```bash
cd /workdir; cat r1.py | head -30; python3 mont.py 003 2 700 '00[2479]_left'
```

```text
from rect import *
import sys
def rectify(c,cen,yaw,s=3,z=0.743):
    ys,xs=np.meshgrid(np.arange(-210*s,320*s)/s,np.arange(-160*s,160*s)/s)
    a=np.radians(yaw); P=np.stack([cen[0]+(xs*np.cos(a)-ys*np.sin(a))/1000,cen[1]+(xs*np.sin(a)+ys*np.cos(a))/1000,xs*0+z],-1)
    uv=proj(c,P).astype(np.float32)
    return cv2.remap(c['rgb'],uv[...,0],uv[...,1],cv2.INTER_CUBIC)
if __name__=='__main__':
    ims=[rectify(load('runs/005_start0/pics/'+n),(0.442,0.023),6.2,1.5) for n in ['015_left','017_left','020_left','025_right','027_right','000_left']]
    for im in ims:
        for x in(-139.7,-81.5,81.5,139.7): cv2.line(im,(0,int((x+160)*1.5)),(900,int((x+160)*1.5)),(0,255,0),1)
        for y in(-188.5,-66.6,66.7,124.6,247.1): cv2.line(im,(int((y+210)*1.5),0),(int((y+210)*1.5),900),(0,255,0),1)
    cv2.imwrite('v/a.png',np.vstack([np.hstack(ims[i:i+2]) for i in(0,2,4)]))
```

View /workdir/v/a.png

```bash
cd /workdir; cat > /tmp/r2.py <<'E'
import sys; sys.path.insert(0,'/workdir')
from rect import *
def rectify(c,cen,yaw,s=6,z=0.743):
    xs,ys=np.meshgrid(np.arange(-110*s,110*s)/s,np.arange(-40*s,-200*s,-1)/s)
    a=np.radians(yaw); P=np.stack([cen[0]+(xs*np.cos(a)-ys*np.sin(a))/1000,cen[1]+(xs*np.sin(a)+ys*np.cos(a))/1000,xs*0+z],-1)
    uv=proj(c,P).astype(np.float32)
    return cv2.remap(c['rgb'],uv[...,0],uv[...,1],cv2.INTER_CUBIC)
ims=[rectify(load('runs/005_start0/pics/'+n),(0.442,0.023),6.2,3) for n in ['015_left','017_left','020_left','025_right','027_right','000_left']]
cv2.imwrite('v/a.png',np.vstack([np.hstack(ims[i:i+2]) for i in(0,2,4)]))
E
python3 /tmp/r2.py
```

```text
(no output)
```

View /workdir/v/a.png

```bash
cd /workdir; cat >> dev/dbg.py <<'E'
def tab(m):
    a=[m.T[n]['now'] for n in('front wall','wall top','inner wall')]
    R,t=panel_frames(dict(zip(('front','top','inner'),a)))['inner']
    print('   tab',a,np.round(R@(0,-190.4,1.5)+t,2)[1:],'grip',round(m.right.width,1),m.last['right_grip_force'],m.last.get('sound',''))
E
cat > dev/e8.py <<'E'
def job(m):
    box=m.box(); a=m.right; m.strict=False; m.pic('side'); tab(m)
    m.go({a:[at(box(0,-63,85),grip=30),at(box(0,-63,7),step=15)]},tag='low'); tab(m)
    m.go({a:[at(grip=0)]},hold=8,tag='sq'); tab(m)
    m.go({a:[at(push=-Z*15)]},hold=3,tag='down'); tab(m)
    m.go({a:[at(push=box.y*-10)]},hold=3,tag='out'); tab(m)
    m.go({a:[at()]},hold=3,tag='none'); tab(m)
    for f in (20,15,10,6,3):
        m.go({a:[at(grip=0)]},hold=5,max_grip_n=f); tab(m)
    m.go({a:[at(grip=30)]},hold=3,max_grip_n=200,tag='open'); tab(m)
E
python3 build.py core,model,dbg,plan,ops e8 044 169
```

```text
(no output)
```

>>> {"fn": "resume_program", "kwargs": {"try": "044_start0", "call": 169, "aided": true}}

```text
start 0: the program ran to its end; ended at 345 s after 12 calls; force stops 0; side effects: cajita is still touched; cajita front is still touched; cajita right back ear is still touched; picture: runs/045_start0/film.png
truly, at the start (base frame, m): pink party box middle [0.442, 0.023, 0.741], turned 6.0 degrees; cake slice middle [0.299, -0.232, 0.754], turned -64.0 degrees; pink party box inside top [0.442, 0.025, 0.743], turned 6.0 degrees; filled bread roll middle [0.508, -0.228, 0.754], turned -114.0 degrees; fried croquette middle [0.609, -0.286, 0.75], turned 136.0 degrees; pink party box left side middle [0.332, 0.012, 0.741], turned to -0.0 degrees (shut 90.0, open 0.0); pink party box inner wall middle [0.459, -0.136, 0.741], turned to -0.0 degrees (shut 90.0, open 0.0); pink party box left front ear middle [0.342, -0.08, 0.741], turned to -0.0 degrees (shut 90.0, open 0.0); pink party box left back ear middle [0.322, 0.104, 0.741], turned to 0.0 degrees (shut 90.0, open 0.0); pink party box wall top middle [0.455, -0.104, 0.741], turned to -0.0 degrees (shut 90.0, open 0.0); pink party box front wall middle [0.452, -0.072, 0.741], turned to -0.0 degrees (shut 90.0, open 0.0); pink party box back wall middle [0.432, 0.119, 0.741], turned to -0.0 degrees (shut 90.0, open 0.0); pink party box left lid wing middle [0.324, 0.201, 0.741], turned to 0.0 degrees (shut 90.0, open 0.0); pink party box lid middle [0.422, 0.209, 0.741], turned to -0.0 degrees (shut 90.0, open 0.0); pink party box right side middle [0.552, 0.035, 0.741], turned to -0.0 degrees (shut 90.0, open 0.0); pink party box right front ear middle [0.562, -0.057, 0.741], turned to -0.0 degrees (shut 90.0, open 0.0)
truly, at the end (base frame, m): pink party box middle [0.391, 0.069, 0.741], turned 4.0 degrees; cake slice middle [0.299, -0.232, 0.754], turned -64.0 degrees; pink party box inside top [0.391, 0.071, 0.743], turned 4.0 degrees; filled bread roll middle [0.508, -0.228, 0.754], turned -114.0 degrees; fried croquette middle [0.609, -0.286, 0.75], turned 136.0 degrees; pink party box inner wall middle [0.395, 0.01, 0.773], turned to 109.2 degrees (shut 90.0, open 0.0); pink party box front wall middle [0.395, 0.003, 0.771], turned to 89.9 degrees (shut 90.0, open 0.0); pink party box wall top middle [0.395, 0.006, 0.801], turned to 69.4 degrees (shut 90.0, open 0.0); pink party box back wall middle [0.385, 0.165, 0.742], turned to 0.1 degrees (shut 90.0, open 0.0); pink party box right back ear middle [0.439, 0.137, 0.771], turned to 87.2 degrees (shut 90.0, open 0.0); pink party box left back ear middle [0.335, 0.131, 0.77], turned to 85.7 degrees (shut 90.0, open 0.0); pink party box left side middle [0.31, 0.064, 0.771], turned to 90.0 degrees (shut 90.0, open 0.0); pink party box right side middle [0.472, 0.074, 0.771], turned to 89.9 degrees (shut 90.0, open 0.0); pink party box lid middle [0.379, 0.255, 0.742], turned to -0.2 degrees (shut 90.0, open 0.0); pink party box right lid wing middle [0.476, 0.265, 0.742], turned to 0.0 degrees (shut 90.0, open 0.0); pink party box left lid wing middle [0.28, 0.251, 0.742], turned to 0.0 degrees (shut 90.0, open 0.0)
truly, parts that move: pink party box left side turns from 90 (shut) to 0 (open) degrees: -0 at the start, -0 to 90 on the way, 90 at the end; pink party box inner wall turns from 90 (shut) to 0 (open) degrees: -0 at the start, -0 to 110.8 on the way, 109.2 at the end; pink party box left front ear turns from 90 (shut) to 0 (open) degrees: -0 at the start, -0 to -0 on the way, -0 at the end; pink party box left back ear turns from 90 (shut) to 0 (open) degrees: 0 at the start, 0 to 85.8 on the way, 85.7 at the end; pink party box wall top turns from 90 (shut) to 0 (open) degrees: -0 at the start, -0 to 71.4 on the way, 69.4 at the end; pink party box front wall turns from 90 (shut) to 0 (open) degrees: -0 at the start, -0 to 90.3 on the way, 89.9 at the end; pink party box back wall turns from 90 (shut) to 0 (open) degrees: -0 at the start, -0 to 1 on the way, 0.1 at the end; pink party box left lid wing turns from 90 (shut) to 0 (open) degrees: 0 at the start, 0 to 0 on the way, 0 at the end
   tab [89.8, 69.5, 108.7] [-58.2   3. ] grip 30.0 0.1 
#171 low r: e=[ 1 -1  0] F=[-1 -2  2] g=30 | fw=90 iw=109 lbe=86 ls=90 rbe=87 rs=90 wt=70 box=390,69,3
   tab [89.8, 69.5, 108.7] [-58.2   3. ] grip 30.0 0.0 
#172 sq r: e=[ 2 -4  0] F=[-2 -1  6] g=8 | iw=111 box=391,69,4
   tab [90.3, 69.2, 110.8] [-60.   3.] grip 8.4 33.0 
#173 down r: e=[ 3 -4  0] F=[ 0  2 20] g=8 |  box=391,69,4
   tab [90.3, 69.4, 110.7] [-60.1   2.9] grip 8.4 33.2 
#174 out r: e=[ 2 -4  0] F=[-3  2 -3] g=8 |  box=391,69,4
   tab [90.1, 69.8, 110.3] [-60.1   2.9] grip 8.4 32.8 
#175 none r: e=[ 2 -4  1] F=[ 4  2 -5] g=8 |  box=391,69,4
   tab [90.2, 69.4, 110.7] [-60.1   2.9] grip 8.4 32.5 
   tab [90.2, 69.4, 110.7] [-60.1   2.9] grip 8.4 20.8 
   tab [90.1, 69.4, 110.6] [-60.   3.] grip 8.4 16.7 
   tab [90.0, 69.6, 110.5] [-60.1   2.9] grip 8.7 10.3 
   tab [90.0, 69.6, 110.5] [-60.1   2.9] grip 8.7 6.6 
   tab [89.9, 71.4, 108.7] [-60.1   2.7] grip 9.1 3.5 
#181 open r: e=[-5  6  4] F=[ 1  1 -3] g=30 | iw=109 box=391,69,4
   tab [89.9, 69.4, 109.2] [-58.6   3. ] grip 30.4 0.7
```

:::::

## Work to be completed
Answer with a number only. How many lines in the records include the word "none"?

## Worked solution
2